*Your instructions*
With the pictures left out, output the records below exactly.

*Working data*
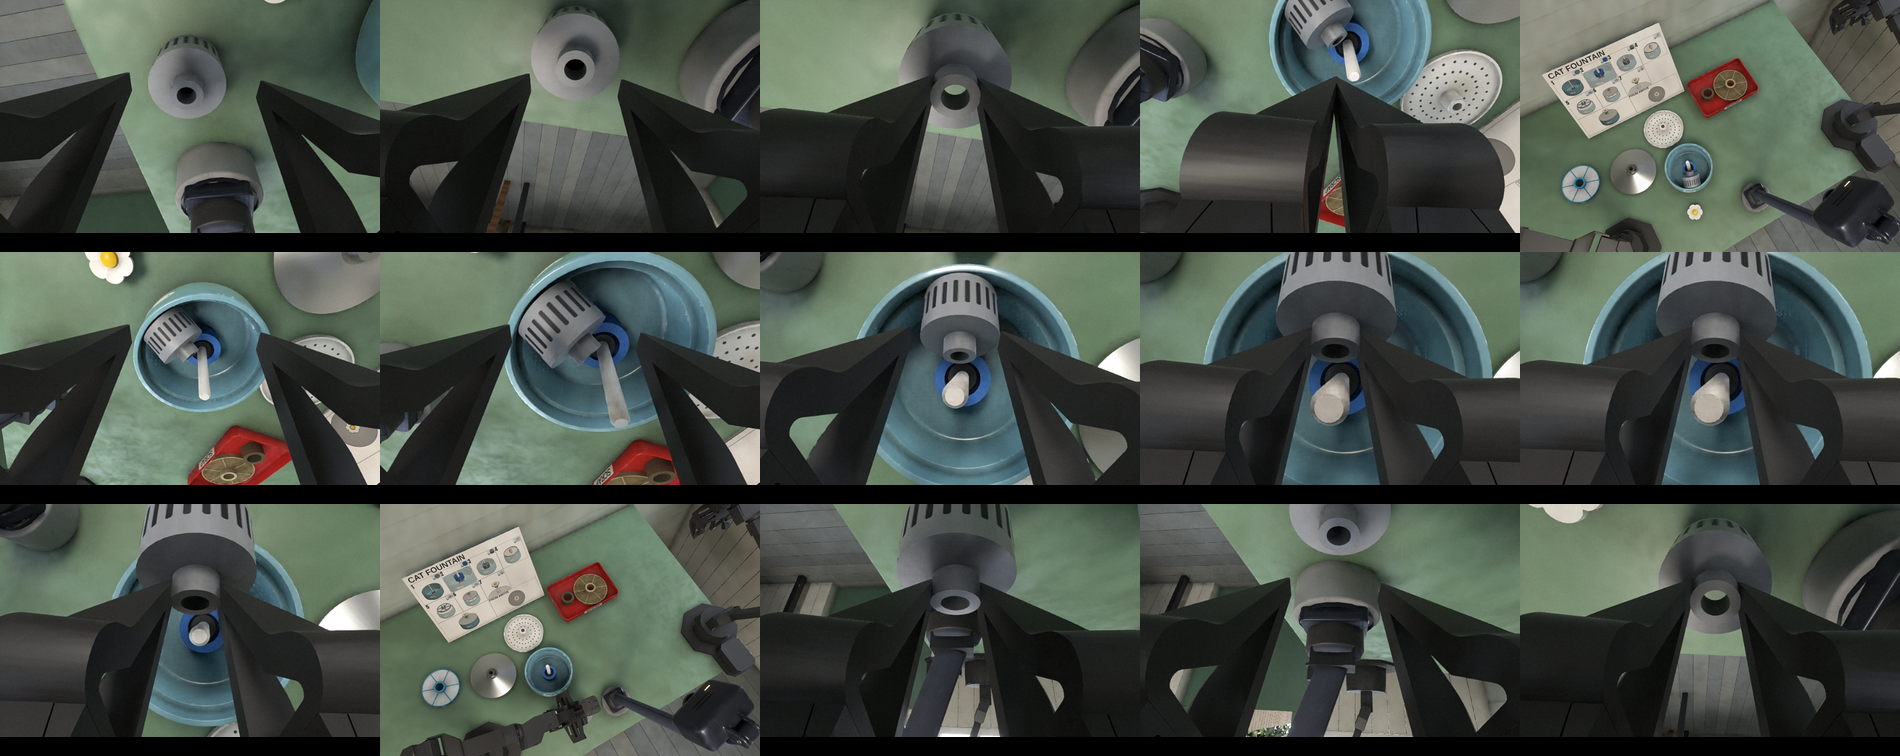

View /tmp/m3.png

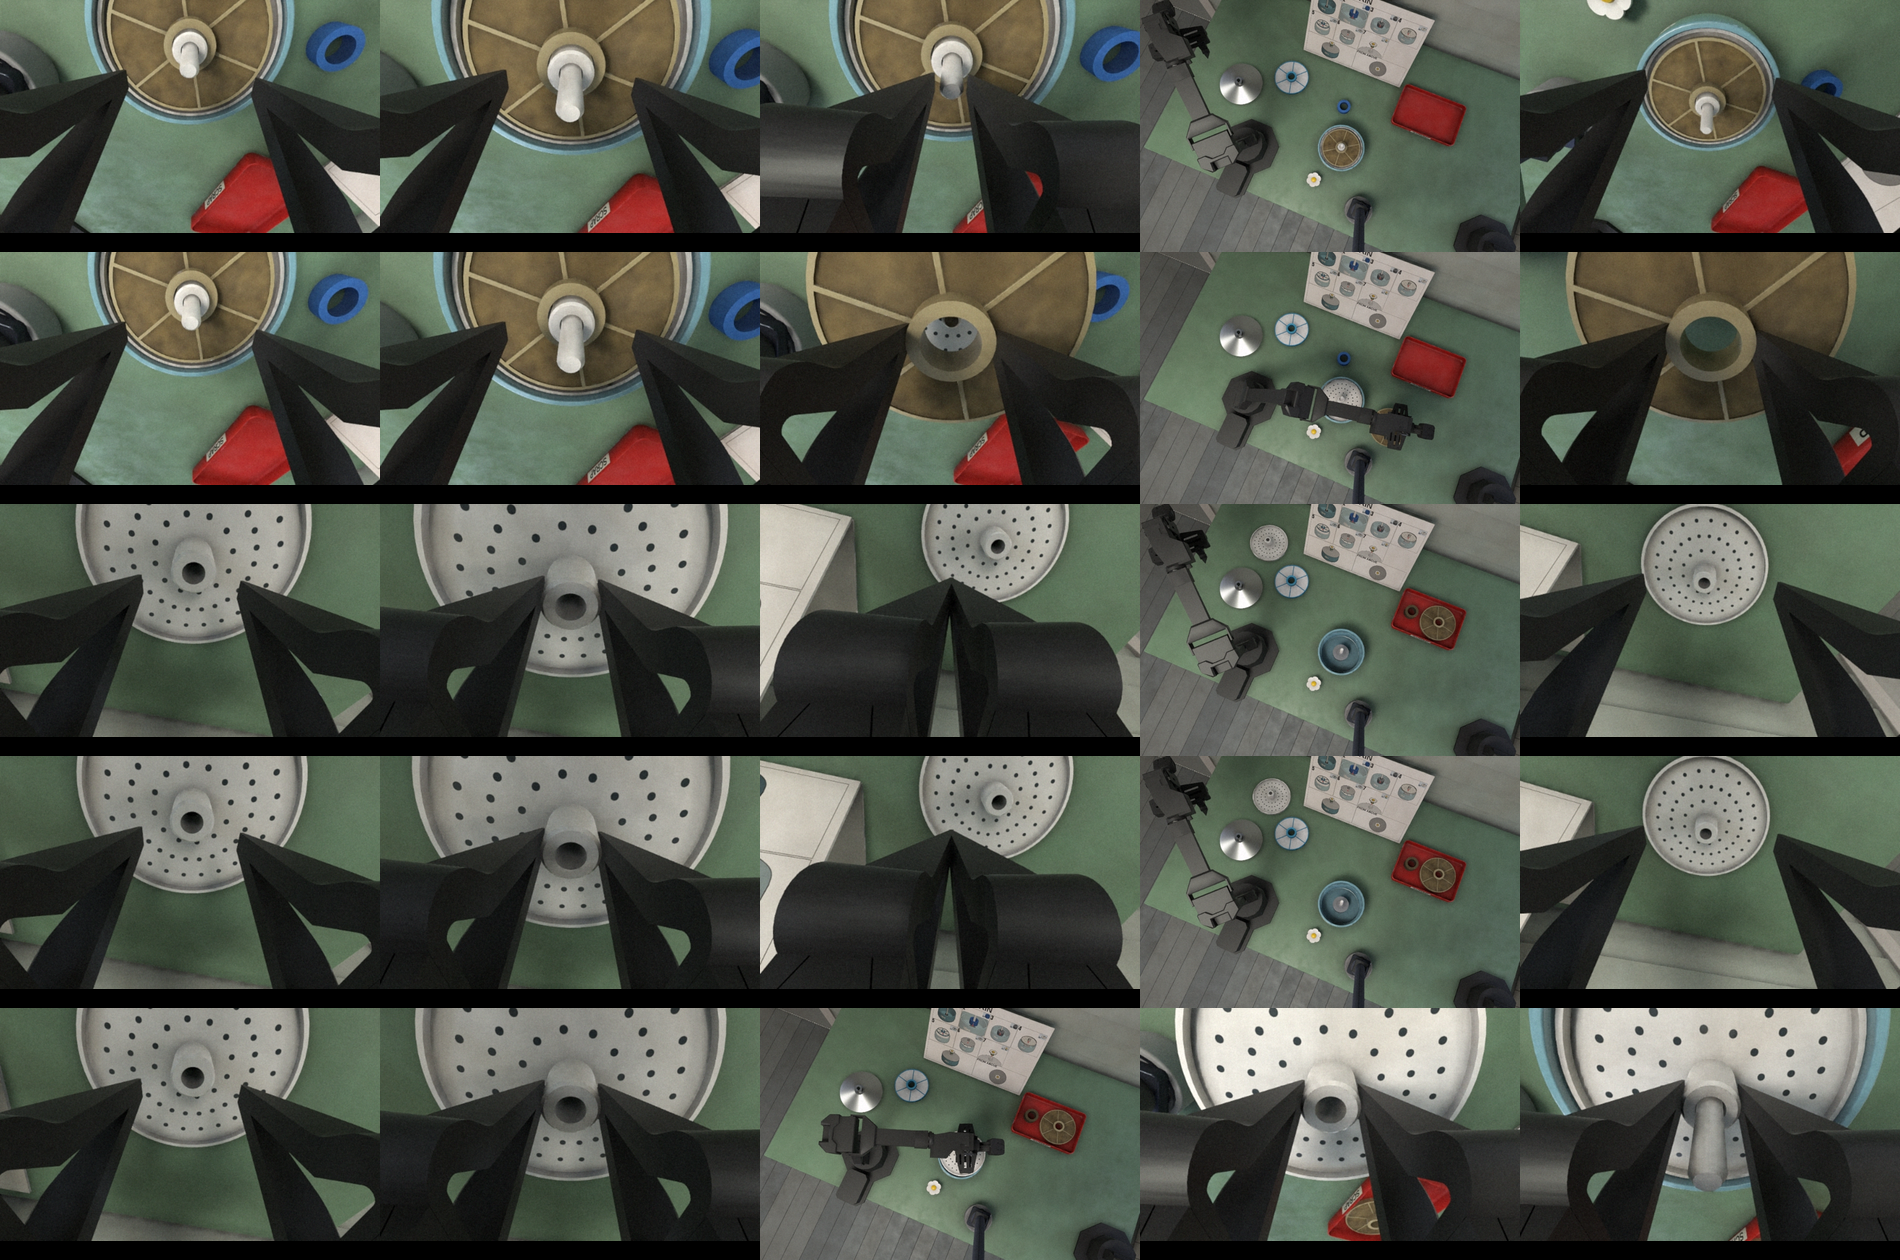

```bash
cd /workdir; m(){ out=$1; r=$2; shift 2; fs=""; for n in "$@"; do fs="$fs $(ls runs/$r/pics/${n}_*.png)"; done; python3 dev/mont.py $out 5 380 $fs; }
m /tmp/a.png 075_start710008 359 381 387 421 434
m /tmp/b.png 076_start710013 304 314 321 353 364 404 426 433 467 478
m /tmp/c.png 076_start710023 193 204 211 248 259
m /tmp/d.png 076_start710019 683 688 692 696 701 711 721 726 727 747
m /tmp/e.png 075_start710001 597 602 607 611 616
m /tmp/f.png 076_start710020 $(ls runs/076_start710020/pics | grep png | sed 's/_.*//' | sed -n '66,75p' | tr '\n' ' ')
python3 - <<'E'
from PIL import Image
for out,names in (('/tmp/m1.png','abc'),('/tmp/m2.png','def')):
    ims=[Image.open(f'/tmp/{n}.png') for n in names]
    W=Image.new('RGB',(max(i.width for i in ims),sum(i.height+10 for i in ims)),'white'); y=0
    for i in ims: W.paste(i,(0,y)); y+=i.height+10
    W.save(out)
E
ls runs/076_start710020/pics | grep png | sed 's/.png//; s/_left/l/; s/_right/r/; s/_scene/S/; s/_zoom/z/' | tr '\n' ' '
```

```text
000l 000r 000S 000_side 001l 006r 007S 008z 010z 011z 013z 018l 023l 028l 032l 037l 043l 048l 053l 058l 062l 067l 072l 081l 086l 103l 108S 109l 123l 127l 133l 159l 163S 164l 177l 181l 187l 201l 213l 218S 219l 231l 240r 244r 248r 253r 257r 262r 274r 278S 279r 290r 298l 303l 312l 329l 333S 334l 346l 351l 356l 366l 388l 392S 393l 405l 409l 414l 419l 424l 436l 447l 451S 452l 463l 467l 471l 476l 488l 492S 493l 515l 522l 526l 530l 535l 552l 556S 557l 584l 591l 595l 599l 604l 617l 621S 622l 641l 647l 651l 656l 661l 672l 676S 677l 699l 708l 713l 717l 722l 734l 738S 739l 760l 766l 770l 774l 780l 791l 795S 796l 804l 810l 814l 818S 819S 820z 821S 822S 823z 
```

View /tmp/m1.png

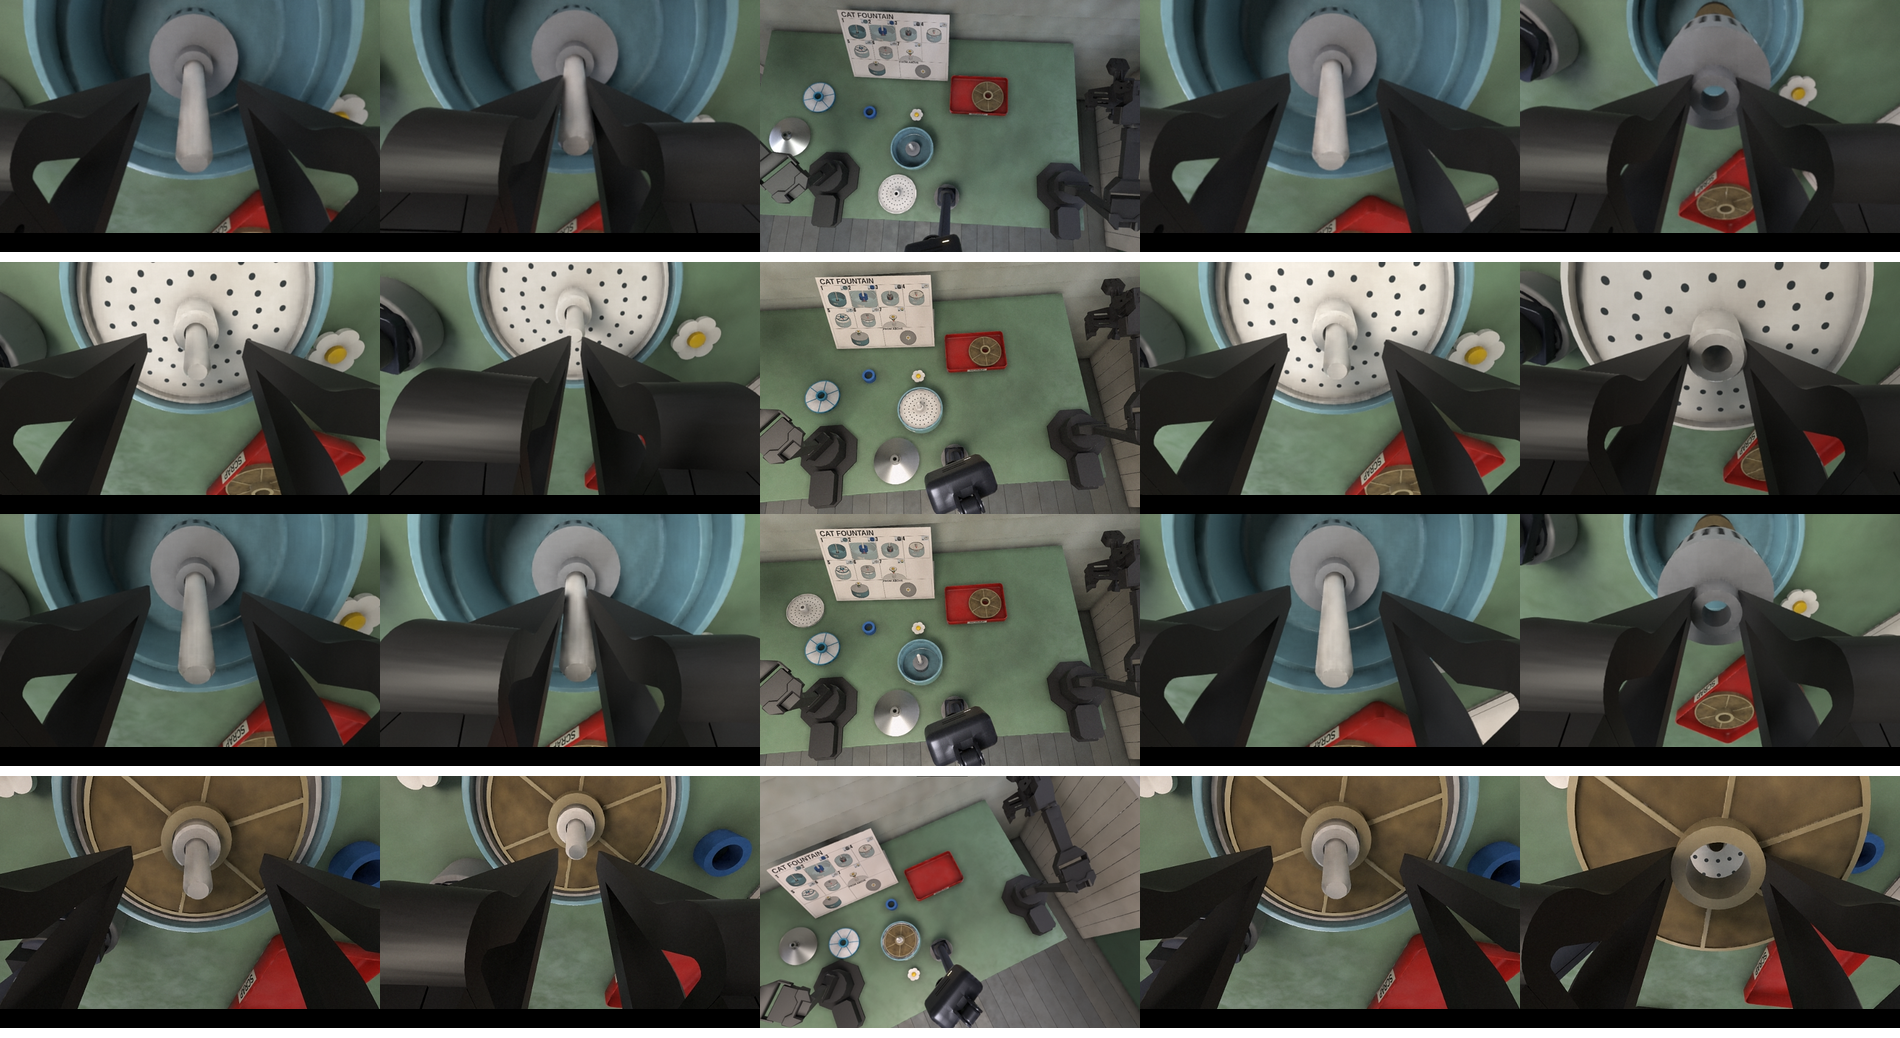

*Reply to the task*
View /tmp/m3.png


```bash
cd /workdir; m(){ out=$1; r=$2; shift 2; fs=""; for n in "$@"; do fs="$fs $(ls runs/$r/pics/${n}_*.png)"; done; python3 dev/mont.py $out 5 380 $fs; }
m /tmp/a.png 075_start710008 359 381 387 421 434
m /tmp/b.png 076_start710013 304 314 321 353 364 404 426 433 467 478
m /tmp/c.png 076_start710023 193 204 211 248 259
m /tmp/d.png 076_start710019 683 688 692 696 701 711 721 726 727 747
m /tmp/e.png 075_start710001 597 602 607 611 616
m /tmp/f.png 076_start710020 $(ls runs/076_start710020/pics | grep png | sed 's/_.*//' | sed -n '66,75p' | tr '\n' ' ')
python3 - <<'E'
from PIL import Image
for out,names in (('/tmp/m1.png','abc'),('/tmp/m2.png','def')):
    ims=[Image.open(f'/tmp/{n}.png') for n in names]
    W=Image.new('RGB',(max(i.width for i in ims),sum(i.height+10 for i in ims)),'white'); y=0
    for i in ims: W.paste(i,(0,y)); y+=i.height+10
    W.save(out)
E
ls runs/076_start710020/pics | grep png | sed 's/.png//; s/_left/l/; s/_right/r/; s/_scene/S/; s/_zoom/z/' | tr '\n' ' '
```

```text
000l 000r 000S 000_side 001l 006r 007S 008z 010z 011z 013z 018l 023l 028l 032l 037l 043l 048l 053l 058l 062l 067l 072l 081l 086l 103l 108S 109l 123l 127l 133l 159l 163S 164l 177l 181l 187l 201l 213l 218S 219l 231l 240r 244r 248r 253r 257r 262r 274r 278S 279r 290r 298l 303l 312l 329l 333S 334l 346l 351l 356l 366l 388l 392S 393l 405l 409l 414l 419l 424l 436l 447l 451S 452l 463l 467l 471l 476l 488l 492S 493l 515l 522l 526l 530l 535l 552l 556S 557l 584l 591l 595l 599l 604l 617l 621S 622l 641l 647l 651l 656l 661l 672l 676S 677l 699l 708l 713l 717l 722l 734l 738S 739l 760l 766l 770l 774l 780l 791l 795S 796l 804l 810l 814l 818S 819S 820z 821S 822S 823z 
```

View /tmp/m1.png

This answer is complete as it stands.